How much to contribute

To decide if an FSA is right for you, take stock of your health spending. If you have any ongoing or expected medical needs to pay for in the upcoming year, an FSA is a great use of your money. The funds can also be used for over-the-counter items such as allergy and sinus drugs, first-aid supplies, digestive health products and home COVID-19 tests.

You can contribute up to $2,850 in 2023; you’ll choose your amount during annual benefits enrollment. You can’t change the amount during the year unless you have a qualifying life event, such as getting married or having a child.

Your spouse can also contribute up to $2,850 if they have their own employer-sponsored healthcare FSA.

FSA balances expire

FSAs are “use or lose,” meaning the amount in your account will expire at the end of the year. However, there is a grace period until Feb. 29, 2024 to incur expenses; claims for reimbursement for 2023 expenses must be submitted by April 30, 2024.

A dependent flexible spending account, or FSA, is a tax-advantaged account that any benefit-eligible employee can establish – even if you have an HSA or healthcare FSA.

Dependent care FSAs are useful if you're paying for care for a child under age 13 or dependent adult while you work. The account is used to pay for qualified expenses like preschool, summer day camp and day care for a child or dependent adult. (It can’t be used for tutoring, overnight camp or school tuition.) For a complete list of dependent care FSA expenses, refer to IRS publication 503.

The amount you decide to contribute to the account for the year is deducted from your salary before income taxes. This deduction reduces your taxable income, saving you money on taxes.

An FSA can help you save a lot of money on taxes. But careful planning is needed: Unused funds do not roll over from year to year. It’s important to be careful not to contribute more than you spend.

How it works

You’ll have to submit receipts and documentation for reimbursement.

How much to contribute

To decide if an FSA is right for you, take stock of your spending for dependent care. A dependent care FSA can be used for day care and preschool expenses, but also for things like summer day camp and after-school programs.

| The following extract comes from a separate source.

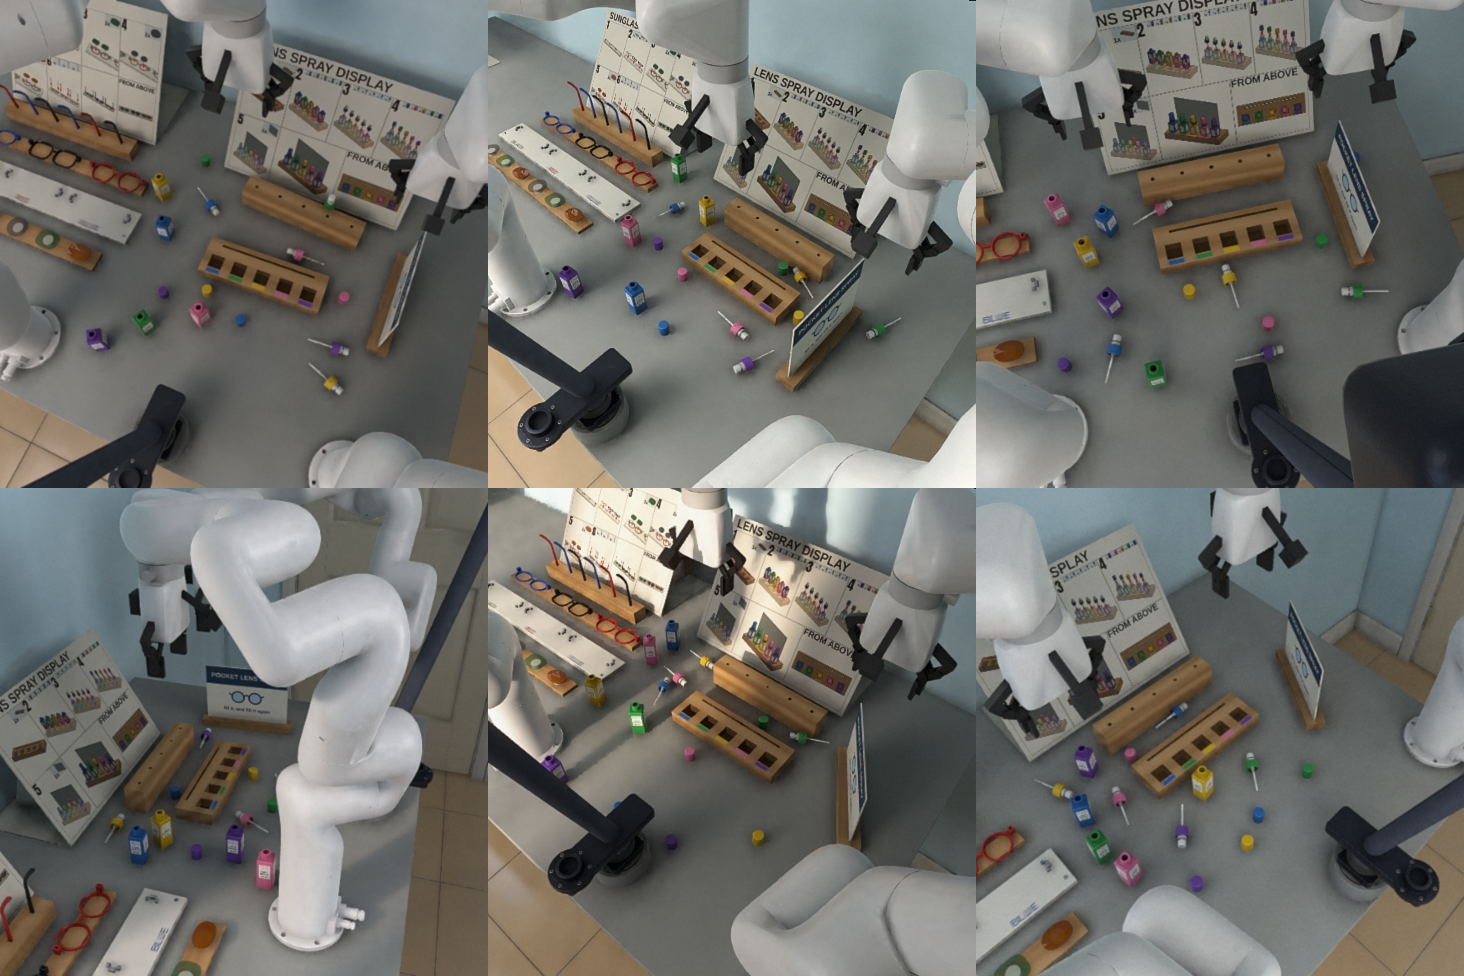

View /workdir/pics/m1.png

You can contribute up to $5,000 to a dependent care FSA if you file taxes as an individual or as a married couple filing jointly, or up to $2,500 if you’re married filing separately. This limit applies to married couples as a unit, so a married couple can contribute only up to $5,000 total. You’ll choose your amount during annual benefits enrollment.

FSA balances expire

FSAs are “use or lose,” meaning the amount in your account will expire at the end of the year. However, there is a grace period until Feb. 29, 2024 to incur expenses; claims for reimbursement for 2023 expenses must be submitted by April 30, 2024.